Pre-commencement communications pursuant to Rule 14d-2(b) under the Exchange Act (17 CFR 240.14d-2(b))


Pre-commencement communications pursuant to Rule 13e-4(c) under the Exchange Act (17 CFR 240.13e-4(c))








Item 2.02

Results of Operations and Financial Condition.  

On August 3, 2016, BSQUARE Corporation (the “Company”) announced its financial results for the quarter ended June 30, 2016. A copy of the Company’s press release announcing these financial results and certain other information is attached as Exhibit 99.1 to this Current Report on Form 8-K and incorporated herein by this reference.
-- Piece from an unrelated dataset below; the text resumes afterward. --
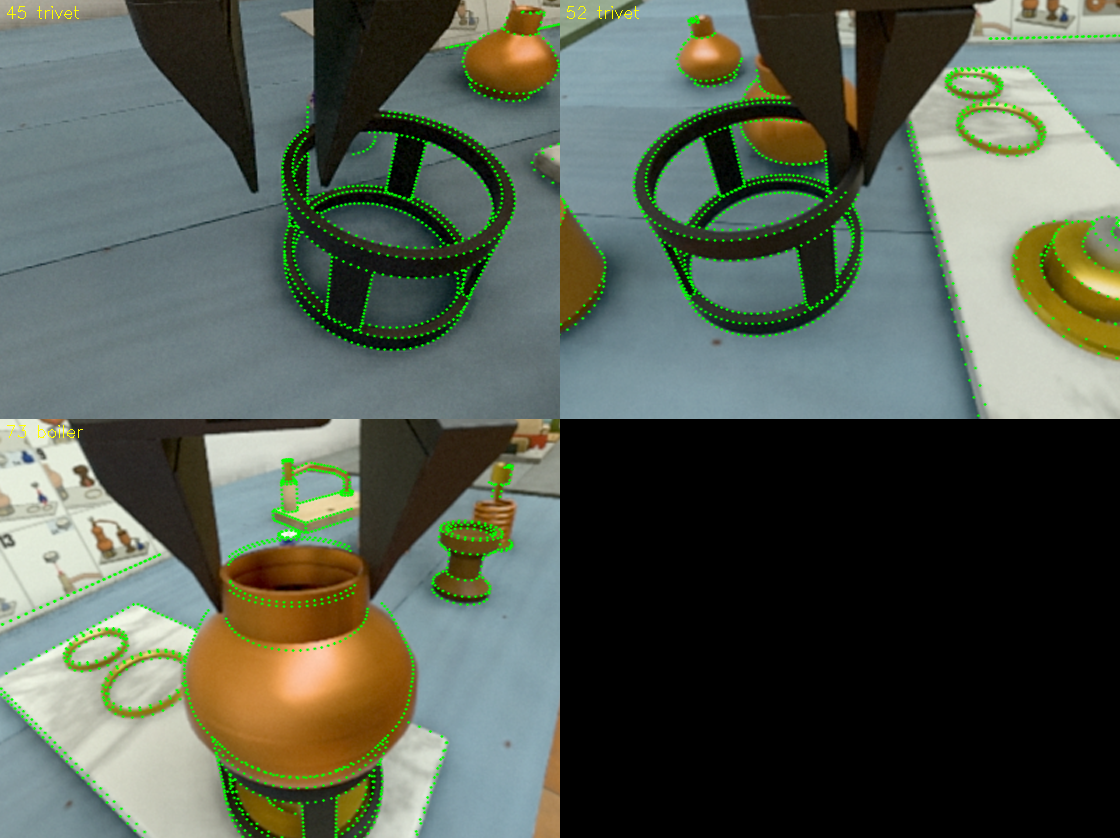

The information in this Item 2.02 shall not be deemed to be “filed” for purposes of Section 18 of the Securities Exchange Act of 1934, as amended (the “Exchange Act”), or otherwise subject to the liability of that section, and shall not be incorporated by reference into any registration statement or other document filed under the Securities Act of 1933, as amended, or the Exchange Act, except as shall be expressly set forth by specific reference in such filing.


Item 2.05

Costs Associated with Exit or Disposal Activities.

July 28, 2016, the Board of Directors (the “Board”) of the Company approved a restructuring plan that includes a workforce reduction in the Company’s professional engineering services group. The workforce reduction will impact 26 personnel, comprised of both employees and consultants, representing approximately 13% of the Company’s pre-reduction headcount. The Company has also redeployed 21 engineers from its professional engineering services group into the Company’s DataV R&D and DataV services groups.

This restructuring is intended to reduce expenses in the Company’s professional engineering services workforce by approximately $1.8 million annually and to better align the Company’s organizational structure with its increasing strategic focus on DataV software and services.

The Company currently anticipates incurring pre-tax restructuring charges of approximately $0.6 million in the third quarter of 2016, representing one-time cash employee termination benefits including severance, accrued paid-time off and other employment obligations.

The Company expects the staff reductions will be substantially completed by the end of the third quarter of 2016 and anticipates that the majority of the cost savings will be realized beginning in the fourth quarter of 2016.


Item 5.02

Departure of Directors or Certain Officers; Election of Directors; Appointment of Certain Officers; Compensatory Arrangements of Certain Officers.

Effective August 1, 2016, upon the recommendation of the Governance and Nominating Committee of the Board, Mary Jesse was appointed as a member of the Board to fill one of the current vacancies on the Board. Ms. Jesse will serve as a Class I Director and as such her term of office will expire at the Company’s 2019 Annual Meeting of Shareholders.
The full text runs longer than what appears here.